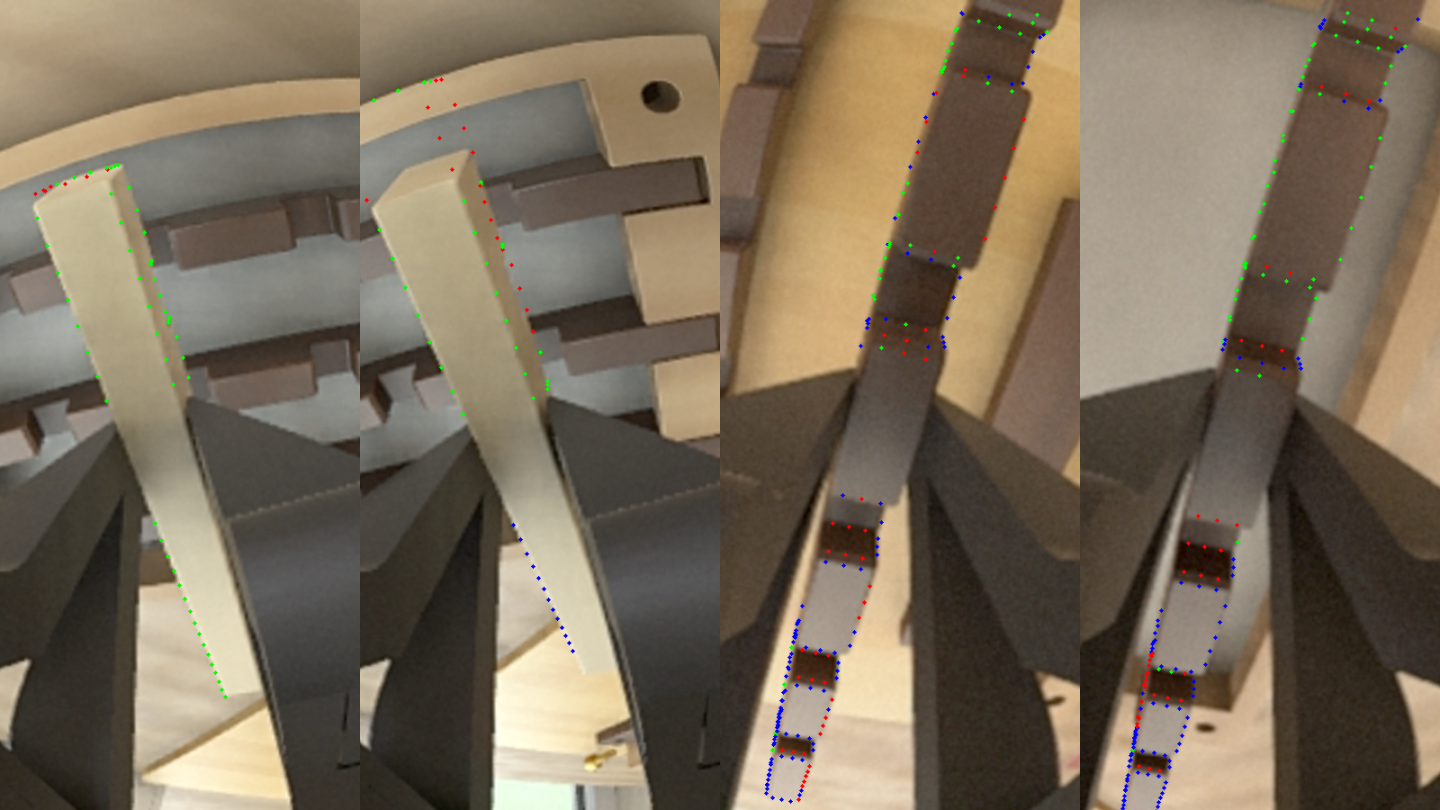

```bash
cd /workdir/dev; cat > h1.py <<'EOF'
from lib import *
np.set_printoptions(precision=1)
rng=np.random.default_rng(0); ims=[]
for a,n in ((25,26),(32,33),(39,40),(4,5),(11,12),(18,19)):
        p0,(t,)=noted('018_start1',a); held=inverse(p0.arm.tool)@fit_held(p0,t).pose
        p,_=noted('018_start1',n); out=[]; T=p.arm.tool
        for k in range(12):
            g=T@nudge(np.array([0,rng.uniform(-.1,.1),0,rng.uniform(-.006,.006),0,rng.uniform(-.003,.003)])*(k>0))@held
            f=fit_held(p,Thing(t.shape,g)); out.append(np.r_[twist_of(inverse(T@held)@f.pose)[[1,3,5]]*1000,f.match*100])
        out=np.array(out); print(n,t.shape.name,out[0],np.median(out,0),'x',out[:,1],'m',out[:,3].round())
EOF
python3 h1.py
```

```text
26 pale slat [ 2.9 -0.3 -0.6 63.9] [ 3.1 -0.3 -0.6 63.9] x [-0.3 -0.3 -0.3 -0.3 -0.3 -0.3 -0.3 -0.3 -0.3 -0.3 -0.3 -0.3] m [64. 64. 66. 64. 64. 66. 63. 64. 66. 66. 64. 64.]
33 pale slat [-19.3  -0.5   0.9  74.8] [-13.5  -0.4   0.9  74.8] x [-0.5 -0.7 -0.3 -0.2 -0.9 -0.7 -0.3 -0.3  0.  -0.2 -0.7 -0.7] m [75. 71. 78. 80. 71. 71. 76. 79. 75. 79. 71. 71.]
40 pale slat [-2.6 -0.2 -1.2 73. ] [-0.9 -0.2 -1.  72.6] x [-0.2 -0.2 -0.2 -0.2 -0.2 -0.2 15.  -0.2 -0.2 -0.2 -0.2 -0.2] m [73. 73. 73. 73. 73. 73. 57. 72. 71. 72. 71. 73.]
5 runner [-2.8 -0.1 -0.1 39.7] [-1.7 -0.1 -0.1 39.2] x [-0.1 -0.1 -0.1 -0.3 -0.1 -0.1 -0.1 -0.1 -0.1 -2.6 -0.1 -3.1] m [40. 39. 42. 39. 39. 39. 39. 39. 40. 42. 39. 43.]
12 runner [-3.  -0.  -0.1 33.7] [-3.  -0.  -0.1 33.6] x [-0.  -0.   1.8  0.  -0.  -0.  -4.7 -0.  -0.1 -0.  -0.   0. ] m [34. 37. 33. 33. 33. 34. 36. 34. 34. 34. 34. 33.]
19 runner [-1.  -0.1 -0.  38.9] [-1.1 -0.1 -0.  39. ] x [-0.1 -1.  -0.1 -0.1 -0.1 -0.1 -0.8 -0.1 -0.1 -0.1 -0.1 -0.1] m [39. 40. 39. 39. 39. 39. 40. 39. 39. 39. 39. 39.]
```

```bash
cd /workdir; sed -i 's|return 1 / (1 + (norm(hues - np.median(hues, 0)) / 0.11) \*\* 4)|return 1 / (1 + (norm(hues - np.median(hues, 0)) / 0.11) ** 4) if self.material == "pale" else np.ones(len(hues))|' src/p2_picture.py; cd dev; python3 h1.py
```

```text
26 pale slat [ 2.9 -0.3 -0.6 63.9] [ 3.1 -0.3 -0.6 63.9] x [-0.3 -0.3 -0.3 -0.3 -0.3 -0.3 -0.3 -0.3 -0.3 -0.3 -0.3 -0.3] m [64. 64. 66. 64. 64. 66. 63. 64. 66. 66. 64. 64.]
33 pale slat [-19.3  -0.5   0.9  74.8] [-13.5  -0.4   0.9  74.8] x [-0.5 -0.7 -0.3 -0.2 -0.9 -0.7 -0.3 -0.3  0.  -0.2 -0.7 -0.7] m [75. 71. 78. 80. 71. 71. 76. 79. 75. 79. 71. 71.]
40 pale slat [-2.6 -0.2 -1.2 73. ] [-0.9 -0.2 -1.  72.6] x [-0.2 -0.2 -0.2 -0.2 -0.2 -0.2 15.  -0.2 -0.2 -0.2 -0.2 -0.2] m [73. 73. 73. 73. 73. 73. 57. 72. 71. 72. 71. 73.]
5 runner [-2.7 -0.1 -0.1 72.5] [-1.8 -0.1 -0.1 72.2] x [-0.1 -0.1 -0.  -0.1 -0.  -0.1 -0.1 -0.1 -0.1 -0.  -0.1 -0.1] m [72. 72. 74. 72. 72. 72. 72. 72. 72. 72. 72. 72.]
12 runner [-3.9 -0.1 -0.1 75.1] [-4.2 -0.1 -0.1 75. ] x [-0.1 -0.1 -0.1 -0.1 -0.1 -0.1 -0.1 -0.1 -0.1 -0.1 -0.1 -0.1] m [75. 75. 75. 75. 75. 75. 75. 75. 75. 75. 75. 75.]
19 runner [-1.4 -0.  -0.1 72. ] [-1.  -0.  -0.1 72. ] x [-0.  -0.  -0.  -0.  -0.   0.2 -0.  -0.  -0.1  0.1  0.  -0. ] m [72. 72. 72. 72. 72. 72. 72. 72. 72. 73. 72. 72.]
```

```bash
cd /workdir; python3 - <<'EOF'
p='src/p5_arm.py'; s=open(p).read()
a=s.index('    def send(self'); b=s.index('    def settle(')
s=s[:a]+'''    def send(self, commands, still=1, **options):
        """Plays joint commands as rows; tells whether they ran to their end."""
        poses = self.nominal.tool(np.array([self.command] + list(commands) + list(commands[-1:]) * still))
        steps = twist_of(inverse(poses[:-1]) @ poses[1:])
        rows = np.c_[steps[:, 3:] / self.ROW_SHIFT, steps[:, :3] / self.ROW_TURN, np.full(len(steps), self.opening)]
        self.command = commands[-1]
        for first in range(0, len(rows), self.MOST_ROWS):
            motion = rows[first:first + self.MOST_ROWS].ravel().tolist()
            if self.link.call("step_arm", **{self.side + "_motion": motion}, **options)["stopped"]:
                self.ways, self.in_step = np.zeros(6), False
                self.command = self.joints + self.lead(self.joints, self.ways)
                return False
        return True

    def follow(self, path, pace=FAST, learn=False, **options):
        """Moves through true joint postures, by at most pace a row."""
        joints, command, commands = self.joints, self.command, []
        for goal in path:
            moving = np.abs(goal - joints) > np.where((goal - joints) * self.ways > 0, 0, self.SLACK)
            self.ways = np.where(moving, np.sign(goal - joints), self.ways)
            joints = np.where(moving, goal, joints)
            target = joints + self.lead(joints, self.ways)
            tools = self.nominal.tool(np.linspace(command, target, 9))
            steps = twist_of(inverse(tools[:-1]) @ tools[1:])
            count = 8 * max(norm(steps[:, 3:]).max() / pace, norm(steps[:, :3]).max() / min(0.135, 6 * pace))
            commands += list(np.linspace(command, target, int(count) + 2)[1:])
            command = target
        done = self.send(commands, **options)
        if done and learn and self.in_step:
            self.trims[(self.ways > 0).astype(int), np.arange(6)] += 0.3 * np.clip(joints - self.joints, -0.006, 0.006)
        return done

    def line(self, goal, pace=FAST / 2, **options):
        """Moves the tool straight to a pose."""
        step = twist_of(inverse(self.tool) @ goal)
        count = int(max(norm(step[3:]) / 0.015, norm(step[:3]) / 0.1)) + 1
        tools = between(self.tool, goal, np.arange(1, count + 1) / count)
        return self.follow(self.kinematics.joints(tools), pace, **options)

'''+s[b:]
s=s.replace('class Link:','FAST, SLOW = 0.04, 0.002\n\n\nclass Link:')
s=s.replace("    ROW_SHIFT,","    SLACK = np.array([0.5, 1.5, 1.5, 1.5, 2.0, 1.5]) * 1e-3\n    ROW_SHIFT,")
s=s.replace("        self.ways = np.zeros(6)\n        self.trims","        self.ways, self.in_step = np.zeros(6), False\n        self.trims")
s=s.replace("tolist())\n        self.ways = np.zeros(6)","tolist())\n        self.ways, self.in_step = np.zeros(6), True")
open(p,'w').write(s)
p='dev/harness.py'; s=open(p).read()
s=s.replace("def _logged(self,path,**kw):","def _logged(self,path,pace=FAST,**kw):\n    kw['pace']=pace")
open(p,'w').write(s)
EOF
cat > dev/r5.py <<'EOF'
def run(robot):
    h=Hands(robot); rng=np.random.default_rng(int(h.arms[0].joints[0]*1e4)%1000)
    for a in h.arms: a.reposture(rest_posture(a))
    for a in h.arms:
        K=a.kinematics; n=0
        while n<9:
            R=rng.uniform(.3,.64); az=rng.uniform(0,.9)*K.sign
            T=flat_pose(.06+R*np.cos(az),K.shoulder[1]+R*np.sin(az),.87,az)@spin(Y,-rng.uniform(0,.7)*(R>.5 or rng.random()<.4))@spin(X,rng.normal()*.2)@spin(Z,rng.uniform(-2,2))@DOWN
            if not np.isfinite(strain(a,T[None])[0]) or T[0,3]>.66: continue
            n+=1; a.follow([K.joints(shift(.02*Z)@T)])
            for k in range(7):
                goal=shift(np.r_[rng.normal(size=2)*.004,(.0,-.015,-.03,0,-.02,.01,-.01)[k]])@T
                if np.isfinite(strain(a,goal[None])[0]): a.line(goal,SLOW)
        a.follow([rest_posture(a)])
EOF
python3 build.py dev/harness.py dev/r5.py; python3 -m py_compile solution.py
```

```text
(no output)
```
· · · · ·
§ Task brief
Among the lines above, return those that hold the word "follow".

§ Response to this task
    def follow(self, path, pace=FAST, learn=False, **options):
        return self.follow(self.kinematics.joints(tools), pace, **options)
            n+=1; a.follow([K.joints(shift(.02*Z)@T)])
        a.follow([rest_posture(a)])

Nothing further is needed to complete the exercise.